Predicting Team Conversion Rates for Entire Seasons
The topic of team conversion rates - the proportion of Scoring Shots that teams convert into goals - and their predictability has come up before here on MoS. When we've explicitly attempted to predict conversion rates our focus has been on the rate for a particular team in a particular game - for example in this post from 2014, where we wound up explaining only about 3% of the variability in rates.
We've also looked more generally at the effects of Venue and Era on conversion rates (in this post too), compared conversion rates in Finals versus those in Home and Away games, and compared conversion rates for underdogs versus those for favourites.
Today I want to adopt a whole-of-season approach and ask the simple question: to what extent can a team's conversion rate in a season be explained by its conversion rate in the previous season? So, relative to that earlier post where we were looking at game-to-game conversion rates, we'll take advantage of the fact that some of the ephemeral affects might be controlled for by aggregating across games in a single season.
For the purpose of this analysis I'm going to use all of the data for seasons 1897 to 2015, and I'm going to define a team on the basis of the name it carried in the seasons that it played, which means, for example, that when Footscray became the Western Bulldogs, we have no conversion rate to use for the Bulldogs' first season (though, to be honest, the decision of whether or not to carry teams' records into subsequent seasons when their name changes is of minimal consequence).
Now the first issue we need deal with is the trend behaviour of conversion rates, by which I mean that the overall conversion rate in a particular season is highly correlated with that in the previous season (see chart at right). Such trend behaviour will tend to elevate the correlation between conversion rates for all teams from one season to the next since, as the saying goes, a rising tide lifts all boats. We need a method for removing this trend effect.

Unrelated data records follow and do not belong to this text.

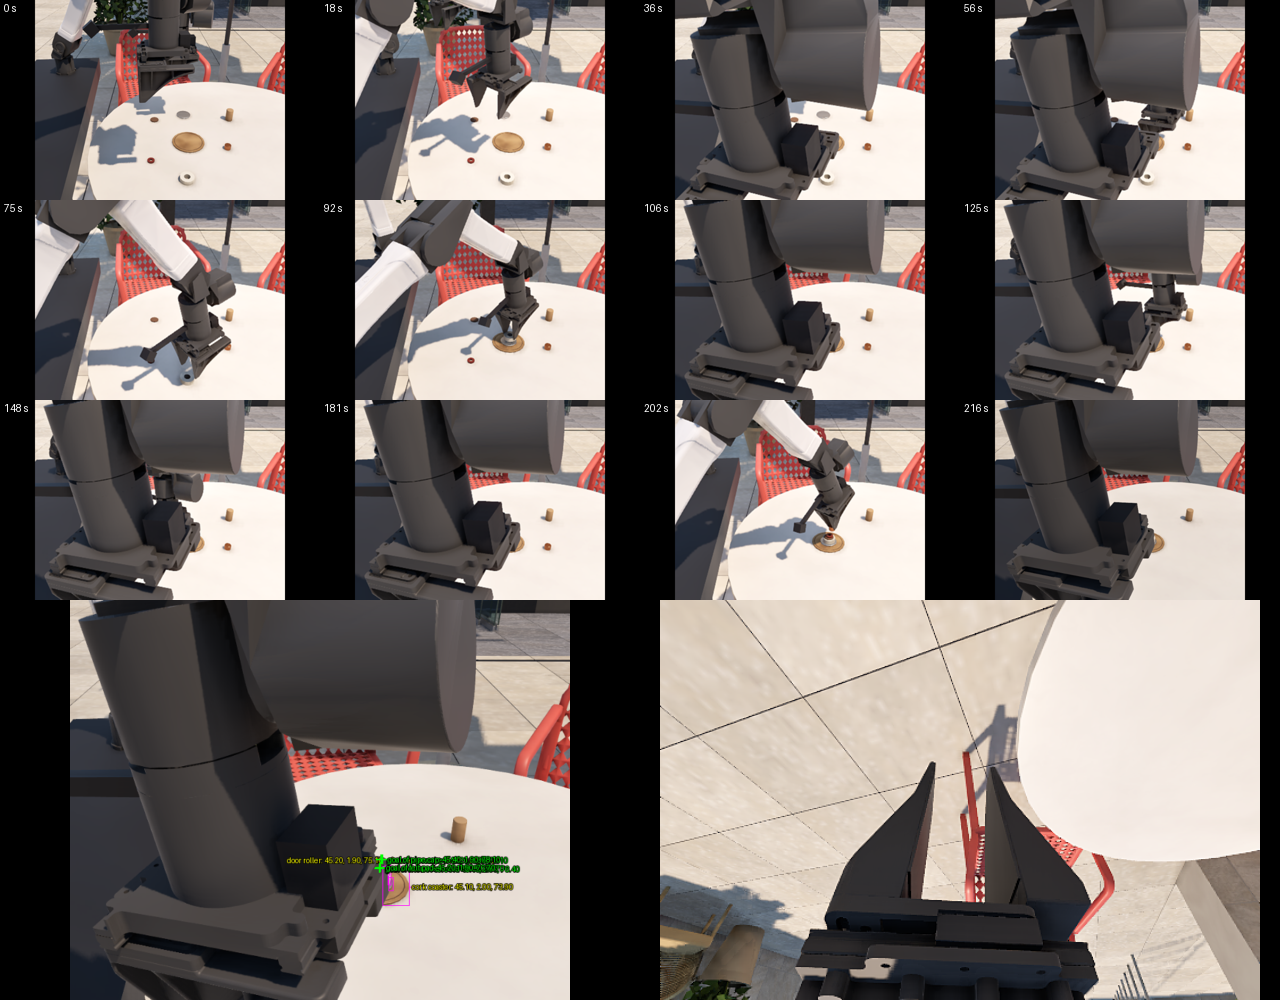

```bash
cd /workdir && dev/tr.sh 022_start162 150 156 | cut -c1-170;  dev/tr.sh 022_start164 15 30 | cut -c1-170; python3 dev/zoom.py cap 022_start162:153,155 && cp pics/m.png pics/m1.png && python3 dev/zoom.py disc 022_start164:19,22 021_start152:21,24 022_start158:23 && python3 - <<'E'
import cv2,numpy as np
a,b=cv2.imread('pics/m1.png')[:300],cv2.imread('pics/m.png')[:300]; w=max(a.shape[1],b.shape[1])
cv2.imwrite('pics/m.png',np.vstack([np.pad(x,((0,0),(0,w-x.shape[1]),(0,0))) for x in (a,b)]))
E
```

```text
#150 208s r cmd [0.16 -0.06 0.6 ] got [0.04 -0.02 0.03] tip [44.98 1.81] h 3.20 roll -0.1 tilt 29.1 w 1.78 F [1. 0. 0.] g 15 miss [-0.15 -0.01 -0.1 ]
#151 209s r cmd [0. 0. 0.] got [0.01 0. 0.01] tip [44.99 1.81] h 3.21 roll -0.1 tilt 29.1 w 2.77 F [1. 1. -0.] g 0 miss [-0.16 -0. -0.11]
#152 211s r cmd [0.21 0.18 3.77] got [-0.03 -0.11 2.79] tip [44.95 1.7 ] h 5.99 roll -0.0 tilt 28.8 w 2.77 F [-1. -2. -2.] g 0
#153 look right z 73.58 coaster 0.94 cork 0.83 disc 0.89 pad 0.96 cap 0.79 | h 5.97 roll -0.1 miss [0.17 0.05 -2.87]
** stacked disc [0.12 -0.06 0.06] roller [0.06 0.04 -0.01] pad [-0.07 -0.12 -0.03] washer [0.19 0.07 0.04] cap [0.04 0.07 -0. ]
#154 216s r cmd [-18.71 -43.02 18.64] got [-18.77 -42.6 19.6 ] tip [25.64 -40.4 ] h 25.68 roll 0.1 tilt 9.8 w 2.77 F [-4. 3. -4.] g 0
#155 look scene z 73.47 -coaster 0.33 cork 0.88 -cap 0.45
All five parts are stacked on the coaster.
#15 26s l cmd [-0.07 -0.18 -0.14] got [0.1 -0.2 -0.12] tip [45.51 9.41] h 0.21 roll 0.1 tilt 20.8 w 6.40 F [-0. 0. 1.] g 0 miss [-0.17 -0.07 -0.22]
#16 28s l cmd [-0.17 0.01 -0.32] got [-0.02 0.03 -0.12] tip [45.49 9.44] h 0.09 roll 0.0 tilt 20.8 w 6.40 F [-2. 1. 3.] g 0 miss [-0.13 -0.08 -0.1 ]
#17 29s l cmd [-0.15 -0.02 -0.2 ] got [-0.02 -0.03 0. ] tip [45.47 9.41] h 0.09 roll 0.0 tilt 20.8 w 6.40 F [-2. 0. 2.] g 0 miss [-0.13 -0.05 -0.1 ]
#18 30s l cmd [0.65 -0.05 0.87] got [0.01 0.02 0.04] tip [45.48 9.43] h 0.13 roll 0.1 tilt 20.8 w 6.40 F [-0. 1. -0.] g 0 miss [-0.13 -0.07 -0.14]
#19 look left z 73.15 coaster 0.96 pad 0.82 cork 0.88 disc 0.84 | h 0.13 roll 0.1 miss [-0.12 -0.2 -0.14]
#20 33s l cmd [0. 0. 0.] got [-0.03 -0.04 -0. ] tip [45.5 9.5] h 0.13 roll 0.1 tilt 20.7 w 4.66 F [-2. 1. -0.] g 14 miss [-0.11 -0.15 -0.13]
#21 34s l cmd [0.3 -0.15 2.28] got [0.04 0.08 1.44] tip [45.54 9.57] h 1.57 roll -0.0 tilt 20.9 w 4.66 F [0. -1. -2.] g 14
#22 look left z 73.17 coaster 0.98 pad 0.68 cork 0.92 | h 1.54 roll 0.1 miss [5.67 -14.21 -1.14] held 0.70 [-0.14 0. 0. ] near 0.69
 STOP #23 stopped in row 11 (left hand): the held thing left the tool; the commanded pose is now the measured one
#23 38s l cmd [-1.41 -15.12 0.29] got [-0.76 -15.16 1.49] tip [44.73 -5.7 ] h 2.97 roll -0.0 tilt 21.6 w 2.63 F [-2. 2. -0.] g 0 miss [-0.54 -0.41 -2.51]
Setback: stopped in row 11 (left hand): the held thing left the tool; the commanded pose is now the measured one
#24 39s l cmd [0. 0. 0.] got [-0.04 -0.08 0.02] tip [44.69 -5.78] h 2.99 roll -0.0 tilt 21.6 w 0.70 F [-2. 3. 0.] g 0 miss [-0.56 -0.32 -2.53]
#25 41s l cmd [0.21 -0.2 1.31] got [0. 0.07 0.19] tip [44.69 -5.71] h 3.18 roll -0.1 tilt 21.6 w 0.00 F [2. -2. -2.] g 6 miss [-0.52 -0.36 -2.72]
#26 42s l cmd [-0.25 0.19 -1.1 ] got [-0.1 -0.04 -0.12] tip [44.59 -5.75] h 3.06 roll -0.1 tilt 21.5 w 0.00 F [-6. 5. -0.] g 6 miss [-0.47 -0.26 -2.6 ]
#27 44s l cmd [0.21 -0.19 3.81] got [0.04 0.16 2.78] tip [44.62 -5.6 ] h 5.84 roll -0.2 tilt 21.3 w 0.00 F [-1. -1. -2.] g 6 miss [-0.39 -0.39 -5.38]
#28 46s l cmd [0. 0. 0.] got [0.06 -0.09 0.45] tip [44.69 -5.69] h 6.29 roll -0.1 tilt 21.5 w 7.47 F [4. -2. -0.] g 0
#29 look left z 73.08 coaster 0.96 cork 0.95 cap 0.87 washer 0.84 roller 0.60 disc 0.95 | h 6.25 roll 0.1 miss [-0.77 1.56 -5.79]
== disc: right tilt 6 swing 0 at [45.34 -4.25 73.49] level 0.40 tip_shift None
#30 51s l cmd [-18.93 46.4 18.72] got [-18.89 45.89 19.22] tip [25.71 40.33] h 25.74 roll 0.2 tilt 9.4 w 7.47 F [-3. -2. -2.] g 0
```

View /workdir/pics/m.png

So, to adjust for this factor we'll analyse each team's conversion rate in a season relative to the all-team average for that season. My question then becomes: to what extent can a team's conversion rate relative to its peers be explained by its conversion rate relative to its peers in the previous season.
It turns out that the answer to this question varies a little depending on the era of VFL/AFL football we consider, though the correlation is not especially high in any era. It's lowest - indeed slightly negative - for the period 1897 to 1919, and highest for the period 1940 to 1959, though even there it's only +0.31, which means that less than 10% of the variability of a team's conversion rate in any season in that era can be explained by its conversion rate in the previous season. In short, the season-to-season correlation in team conversion rates is low and only mildly positive (except in the early seasons), regardless of the era we look at.
What about teams then? Do some display higher levels of autocorrelation than others?
Gold Coast (+0.55) shows the highest correlation, but its is based on only a handful of seasons. Hawthorn's correlation of +0.48 is based on a much larger number of observations and suggests that they, most of all amongst the teams with long histories, have tended to string together back-to-back seasons of above- and below-average conversion rates.
After the Hawks we find a cluster of teams with correlations in the +0.2 to +0.3 range: North Melbourne, Fremantle, South Melbourne, Essendon, Kangaroos, Melbourne, Port Adelaide and Footscray.
Then come teams with correlations in the 0 to +0.19 range: Collingwood, Richmond, Fitzroy, Sydney, Carlton, St Kilda, West Coast, Adelaide and Geelong, the latter's correlation so near zero it might as well be zero.
Lastly come the five teams with negative correlations, signifying that they tend to flip from above- to below-average conversion rates from one season to the next: Brisbane Lions, Western Bulldogs, GWS, Brisbane Bears and University.
So, Hawthorn aside, all teams with reasonably long histories show near-zero correlations in their standardised conversion rates from one season to the next. It remains the case then that conversion rates, however modelled, appear to behave as if they are selected at random. The Hawthorn Anomaly is an interesting exception, but I've no basis on which to explain it. As always, I'd appreciate your hypotheses.